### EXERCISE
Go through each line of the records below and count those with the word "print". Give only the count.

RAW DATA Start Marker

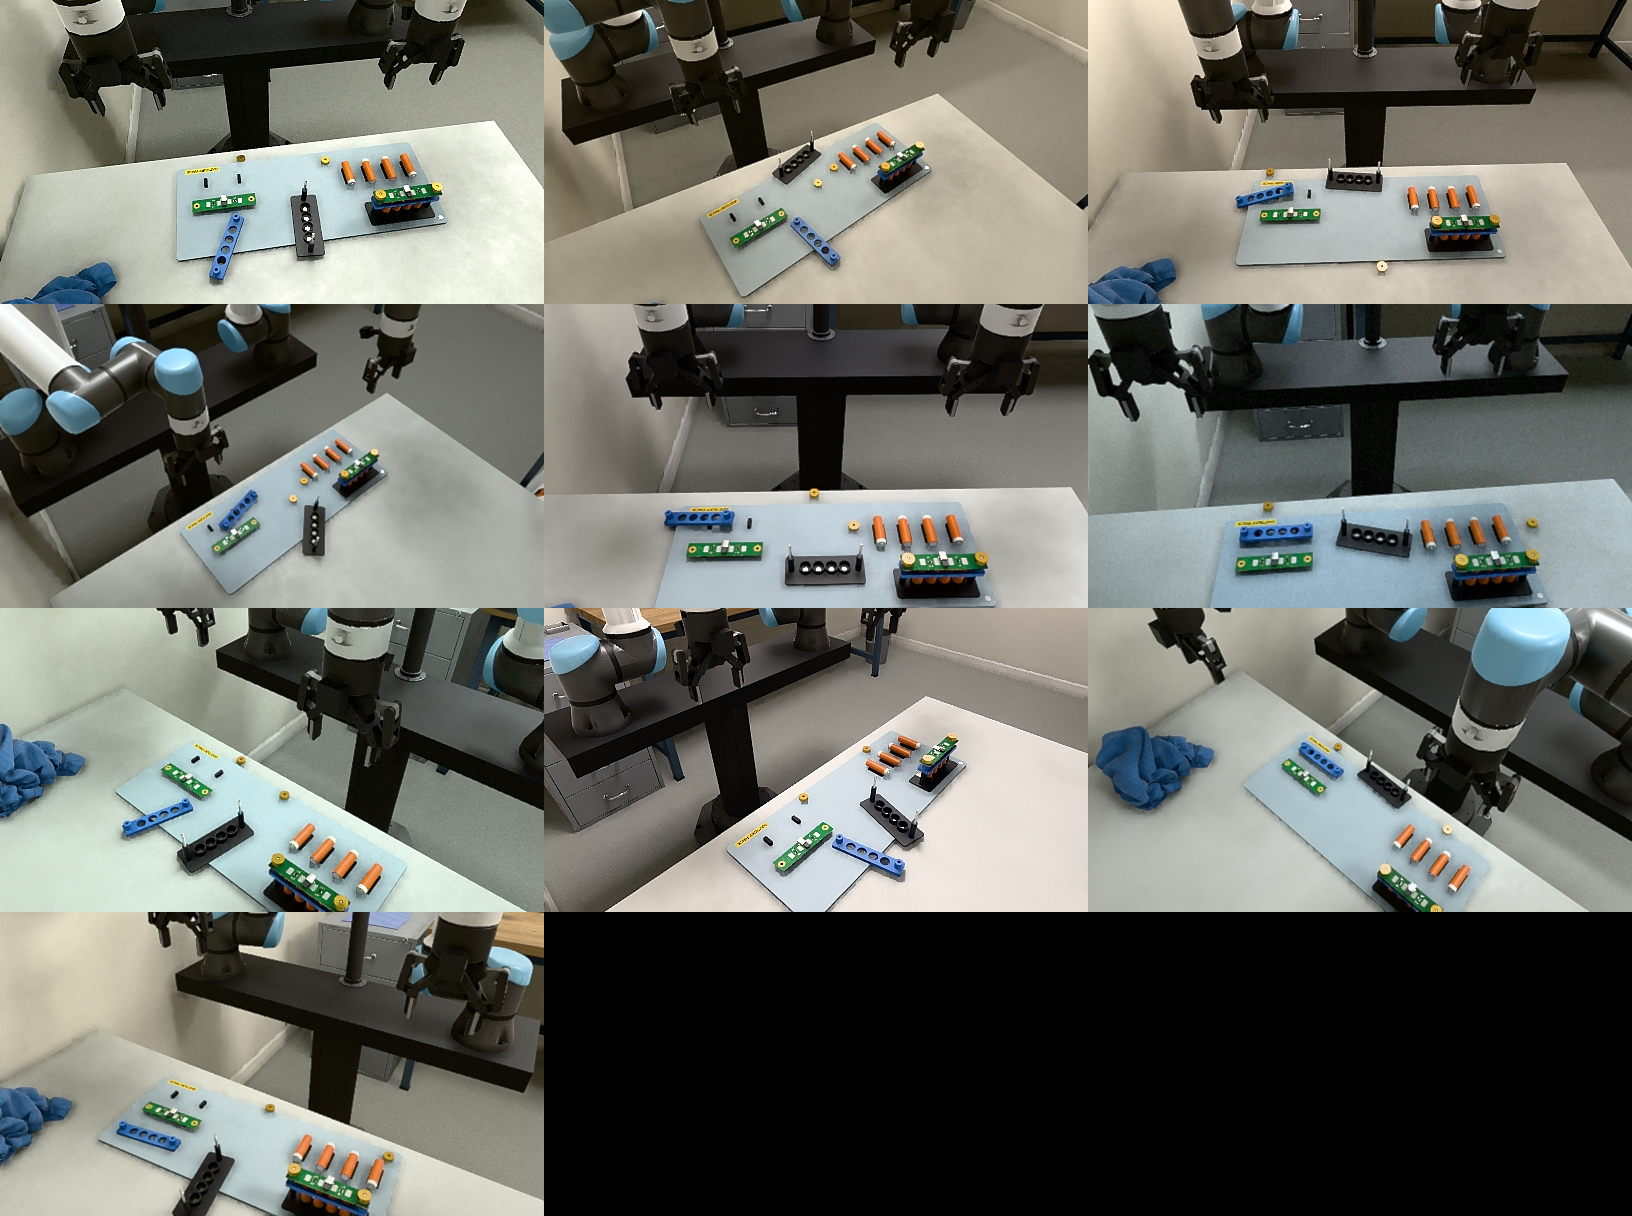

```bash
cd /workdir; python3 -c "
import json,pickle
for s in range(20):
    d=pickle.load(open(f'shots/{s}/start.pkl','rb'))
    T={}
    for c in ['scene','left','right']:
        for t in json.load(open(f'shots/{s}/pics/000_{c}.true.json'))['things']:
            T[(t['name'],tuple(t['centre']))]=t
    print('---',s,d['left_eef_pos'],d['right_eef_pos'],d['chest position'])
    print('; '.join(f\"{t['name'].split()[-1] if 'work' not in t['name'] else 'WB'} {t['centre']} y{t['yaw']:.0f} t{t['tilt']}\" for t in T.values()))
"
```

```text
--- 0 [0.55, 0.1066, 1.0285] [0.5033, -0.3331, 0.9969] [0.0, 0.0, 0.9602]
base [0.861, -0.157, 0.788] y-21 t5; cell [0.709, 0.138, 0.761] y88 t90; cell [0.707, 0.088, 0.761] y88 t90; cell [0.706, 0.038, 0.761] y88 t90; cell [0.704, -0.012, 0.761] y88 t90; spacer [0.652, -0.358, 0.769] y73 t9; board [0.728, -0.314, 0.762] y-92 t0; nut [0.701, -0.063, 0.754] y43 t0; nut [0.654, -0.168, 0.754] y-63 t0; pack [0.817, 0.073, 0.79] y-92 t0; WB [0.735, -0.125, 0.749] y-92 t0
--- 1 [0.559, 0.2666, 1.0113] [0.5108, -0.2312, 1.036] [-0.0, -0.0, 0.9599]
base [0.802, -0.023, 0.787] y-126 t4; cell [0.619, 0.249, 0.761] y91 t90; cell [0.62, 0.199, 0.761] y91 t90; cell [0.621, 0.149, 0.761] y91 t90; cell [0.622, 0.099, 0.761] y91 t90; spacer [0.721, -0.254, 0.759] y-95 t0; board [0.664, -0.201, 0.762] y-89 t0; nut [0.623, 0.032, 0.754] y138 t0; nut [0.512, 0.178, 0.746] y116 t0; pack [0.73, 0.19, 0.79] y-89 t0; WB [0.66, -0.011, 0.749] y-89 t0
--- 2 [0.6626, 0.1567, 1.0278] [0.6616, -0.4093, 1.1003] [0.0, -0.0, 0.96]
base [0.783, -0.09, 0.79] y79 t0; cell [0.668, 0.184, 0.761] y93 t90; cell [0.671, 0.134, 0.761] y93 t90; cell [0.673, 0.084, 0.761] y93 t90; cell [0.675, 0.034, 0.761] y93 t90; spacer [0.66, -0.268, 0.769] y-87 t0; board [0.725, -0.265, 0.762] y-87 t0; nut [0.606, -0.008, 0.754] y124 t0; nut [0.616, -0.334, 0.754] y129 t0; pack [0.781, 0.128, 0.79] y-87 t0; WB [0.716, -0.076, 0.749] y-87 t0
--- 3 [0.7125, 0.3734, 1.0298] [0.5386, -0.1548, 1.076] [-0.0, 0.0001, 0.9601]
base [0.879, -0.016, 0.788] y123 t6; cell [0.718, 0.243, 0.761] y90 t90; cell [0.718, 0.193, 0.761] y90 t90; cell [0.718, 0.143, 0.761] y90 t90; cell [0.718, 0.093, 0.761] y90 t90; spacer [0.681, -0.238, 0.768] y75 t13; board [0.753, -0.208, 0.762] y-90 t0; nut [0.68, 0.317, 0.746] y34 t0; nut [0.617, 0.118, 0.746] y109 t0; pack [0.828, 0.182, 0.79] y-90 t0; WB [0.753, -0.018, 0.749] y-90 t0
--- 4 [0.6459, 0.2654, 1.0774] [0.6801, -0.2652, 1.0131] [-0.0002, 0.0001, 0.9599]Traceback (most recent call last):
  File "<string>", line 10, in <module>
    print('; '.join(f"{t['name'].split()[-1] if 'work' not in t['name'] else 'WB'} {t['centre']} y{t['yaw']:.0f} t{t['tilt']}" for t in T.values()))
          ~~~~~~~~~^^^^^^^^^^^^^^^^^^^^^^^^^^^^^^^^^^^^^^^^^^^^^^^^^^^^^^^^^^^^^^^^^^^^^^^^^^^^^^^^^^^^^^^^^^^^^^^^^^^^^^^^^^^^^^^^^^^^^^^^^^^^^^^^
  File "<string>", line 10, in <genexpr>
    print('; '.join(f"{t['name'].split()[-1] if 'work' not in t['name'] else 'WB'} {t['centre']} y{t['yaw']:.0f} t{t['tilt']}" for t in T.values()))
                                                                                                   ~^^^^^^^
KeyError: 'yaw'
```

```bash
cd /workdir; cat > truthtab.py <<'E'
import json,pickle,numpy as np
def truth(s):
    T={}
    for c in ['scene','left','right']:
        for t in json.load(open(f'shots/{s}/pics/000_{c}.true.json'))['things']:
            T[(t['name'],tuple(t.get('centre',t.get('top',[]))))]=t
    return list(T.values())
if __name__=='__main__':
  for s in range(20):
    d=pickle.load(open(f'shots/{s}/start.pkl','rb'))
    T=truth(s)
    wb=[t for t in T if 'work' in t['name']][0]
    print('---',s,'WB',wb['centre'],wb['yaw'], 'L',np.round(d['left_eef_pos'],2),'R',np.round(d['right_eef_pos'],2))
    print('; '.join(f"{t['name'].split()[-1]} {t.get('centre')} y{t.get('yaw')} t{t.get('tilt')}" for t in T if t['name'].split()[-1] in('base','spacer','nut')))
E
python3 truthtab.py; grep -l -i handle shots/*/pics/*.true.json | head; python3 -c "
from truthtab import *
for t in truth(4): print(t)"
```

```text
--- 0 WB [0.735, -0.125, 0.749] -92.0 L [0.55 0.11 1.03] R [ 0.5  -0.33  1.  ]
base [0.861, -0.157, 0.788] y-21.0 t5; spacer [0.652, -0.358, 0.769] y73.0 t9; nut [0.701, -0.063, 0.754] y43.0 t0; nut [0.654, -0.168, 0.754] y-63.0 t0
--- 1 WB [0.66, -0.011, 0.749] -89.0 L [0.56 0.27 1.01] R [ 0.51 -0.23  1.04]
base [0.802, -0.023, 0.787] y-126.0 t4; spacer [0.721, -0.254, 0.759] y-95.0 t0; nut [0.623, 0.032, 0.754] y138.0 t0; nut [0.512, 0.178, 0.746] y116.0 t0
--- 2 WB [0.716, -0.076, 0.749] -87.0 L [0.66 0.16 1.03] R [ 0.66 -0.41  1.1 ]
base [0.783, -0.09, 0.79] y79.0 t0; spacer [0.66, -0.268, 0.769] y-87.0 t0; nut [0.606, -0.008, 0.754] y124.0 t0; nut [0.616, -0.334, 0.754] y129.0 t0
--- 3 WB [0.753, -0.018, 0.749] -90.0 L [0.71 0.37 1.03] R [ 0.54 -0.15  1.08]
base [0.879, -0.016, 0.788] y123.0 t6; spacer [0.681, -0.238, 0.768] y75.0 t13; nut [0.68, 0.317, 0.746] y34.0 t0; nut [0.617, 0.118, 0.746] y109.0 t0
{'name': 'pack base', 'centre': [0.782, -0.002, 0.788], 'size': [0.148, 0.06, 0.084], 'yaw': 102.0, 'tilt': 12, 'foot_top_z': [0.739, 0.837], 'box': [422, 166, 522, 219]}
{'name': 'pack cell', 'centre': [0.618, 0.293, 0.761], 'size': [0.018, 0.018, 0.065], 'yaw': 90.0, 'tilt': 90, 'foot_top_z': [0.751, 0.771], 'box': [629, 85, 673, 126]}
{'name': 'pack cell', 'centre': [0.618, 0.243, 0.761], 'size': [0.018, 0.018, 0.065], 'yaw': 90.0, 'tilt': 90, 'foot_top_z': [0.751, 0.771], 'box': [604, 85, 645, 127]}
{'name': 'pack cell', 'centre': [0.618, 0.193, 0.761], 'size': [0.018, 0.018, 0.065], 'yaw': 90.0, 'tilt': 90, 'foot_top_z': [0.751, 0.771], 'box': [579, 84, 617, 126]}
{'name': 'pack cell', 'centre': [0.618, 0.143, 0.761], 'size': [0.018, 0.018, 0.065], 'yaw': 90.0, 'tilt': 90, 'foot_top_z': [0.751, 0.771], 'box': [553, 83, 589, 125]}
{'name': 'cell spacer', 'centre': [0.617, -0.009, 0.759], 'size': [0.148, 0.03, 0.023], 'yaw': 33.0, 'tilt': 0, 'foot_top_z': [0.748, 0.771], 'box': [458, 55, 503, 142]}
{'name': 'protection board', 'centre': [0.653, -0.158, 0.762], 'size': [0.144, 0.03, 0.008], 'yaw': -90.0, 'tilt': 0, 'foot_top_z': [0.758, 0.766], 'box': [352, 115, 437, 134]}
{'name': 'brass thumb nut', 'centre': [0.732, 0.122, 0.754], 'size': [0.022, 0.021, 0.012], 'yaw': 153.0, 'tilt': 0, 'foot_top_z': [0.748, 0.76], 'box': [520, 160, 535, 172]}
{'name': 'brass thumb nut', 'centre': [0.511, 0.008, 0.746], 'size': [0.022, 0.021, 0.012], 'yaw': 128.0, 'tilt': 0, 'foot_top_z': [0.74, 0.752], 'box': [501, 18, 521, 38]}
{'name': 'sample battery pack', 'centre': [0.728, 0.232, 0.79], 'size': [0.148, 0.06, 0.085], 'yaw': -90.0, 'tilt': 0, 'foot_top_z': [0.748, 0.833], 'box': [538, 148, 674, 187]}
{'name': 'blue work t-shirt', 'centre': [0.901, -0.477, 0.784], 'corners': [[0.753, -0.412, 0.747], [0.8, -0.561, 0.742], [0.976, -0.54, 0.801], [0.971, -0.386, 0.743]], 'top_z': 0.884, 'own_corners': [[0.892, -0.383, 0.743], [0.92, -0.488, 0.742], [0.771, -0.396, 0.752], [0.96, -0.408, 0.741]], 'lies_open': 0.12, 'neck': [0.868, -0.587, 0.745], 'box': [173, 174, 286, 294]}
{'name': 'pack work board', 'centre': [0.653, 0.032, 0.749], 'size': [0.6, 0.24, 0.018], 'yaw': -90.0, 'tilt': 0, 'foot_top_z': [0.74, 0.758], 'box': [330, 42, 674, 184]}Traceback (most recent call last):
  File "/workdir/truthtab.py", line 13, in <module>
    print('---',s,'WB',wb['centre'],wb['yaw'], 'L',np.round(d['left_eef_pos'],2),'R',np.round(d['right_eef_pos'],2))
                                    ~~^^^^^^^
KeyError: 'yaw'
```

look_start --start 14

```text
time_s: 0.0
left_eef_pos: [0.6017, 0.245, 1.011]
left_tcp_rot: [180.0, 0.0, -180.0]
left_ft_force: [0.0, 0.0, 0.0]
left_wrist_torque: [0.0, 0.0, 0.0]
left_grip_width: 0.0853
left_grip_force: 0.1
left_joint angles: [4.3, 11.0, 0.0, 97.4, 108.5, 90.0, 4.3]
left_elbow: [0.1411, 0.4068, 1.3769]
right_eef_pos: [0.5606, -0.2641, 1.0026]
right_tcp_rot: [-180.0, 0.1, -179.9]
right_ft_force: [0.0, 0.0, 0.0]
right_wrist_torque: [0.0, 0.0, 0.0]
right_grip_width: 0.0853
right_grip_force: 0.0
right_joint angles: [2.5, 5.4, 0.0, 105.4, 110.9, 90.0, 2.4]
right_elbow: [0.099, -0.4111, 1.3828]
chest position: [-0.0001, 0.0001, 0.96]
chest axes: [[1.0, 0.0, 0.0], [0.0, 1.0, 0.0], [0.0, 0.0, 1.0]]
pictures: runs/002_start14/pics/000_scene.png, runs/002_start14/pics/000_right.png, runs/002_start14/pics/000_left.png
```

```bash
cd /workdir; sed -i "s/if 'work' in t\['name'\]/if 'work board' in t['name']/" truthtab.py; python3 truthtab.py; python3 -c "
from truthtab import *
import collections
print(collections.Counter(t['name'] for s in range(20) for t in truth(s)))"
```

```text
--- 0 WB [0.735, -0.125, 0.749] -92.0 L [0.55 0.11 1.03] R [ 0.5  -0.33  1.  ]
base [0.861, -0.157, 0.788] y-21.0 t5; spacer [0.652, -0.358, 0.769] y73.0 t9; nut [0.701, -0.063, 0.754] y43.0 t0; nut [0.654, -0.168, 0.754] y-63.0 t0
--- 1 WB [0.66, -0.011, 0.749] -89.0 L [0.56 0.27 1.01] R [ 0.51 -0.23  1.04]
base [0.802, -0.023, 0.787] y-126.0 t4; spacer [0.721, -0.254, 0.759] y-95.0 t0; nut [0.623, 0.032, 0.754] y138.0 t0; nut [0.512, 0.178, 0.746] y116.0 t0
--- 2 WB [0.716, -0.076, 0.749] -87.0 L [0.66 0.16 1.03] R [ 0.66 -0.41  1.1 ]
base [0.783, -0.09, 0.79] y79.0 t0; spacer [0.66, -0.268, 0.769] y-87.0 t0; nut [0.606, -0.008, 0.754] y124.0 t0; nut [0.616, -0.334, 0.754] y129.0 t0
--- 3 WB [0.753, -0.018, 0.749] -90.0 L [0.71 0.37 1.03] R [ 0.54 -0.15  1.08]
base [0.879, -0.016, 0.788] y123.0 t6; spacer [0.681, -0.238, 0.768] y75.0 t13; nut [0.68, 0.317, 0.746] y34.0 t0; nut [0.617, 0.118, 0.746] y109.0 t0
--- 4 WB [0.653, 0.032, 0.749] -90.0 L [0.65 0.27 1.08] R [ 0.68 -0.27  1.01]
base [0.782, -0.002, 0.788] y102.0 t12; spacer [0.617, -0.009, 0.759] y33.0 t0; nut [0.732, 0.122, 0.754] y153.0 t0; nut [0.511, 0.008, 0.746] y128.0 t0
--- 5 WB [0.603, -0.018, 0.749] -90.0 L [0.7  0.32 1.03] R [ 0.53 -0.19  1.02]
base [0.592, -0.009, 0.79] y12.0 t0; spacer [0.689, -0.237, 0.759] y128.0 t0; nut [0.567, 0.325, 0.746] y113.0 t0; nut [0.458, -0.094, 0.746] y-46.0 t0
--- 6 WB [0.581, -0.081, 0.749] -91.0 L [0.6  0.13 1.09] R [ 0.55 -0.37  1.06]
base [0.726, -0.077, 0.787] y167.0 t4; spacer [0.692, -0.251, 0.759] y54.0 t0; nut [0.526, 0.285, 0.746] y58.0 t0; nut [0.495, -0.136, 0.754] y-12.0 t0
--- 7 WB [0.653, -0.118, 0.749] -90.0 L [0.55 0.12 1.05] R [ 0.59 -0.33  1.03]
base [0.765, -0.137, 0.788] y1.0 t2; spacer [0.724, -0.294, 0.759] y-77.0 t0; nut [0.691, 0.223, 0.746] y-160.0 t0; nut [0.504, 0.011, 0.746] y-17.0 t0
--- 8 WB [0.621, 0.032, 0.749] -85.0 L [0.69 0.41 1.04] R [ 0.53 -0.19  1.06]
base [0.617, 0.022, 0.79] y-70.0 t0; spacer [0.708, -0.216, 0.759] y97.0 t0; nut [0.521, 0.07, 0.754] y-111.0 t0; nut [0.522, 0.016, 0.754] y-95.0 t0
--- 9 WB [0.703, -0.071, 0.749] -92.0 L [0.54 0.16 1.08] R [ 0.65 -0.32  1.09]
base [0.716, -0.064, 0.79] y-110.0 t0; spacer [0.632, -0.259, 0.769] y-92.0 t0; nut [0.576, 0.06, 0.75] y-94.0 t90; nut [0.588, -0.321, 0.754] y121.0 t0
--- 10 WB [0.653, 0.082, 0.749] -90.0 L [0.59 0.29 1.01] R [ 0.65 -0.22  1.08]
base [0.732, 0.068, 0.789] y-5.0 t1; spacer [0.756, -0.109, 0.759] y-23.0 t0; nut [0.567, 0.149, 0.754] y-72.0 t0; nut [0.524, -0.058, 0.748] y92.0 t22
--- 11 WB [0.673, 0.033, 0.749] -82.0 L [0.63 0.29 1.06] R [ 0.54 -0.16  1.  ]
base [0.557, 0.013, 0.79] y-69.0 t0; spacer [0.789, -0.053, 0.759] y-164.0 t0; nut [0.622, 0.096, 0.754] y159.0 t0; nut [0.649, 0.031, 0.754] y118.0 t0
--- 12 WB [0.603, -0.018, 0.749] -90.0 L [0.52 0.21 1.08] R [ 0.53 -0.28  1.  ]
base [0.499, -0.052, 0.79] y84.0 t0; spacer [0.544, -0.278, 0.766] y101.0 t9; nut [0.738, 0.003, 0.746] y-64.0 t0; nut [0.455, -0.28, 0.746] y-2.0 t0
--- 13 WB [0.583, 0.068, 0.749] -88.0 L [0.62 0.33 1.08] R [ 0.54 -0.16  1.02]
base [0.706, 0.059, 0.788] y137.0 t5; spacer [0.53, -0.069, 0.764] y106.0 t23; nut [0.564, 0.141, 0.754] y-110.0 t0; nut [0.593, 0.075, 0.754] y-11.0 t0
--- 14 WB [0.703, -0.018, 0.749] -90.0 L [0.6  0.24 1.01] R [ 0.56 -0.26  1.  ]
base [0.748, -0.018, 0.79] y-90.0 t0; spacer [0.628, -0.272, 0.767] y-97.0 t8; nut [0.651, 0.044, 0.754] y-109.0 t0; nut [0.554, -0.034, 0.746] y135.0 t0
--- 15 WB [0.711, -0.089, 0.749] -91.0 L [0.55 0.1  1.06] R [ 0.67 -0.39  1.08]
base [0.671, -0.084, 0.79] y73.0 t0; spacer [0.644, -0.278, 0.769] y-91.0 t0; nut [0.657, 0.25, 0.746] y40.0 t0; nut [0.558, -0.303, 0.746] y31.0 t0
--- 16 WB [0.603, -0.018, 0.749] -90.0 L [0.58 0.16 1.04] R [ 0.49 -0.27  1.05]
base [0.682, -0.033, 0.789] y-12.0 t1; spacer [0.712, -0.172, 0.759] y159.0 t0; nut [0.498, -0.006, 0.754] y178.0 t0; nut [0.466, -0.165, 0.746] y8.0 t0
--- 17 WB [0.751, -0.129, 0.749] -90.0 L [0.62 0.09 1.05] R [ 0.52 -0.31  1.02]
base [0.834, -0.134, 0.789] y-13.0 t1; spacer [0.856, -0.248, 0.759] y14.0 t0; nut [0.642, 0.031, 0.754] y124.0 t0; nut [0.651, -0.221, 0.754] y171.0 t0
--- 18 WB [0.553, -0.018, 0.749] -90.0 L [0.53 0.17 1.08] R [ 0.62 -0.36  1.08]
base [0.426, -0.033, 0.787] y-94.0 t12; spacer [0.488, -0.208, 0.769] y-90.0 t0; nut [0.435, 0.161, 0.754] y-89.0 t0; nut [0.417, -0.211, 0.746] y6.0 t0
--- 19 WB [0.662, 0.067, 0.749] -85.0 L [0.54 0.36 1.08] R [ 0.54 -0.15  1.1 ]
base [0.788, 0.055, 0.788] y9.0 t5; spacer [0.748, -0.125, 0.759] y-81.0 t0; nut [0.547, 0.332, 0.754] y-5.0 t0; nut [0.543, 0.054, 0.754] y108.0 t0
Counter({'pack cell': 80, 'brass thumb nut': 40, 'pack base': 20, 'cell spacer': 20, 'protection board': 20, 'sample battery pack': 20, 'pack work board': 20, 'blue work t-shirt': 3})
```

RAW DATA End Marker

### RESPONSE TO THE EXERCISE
9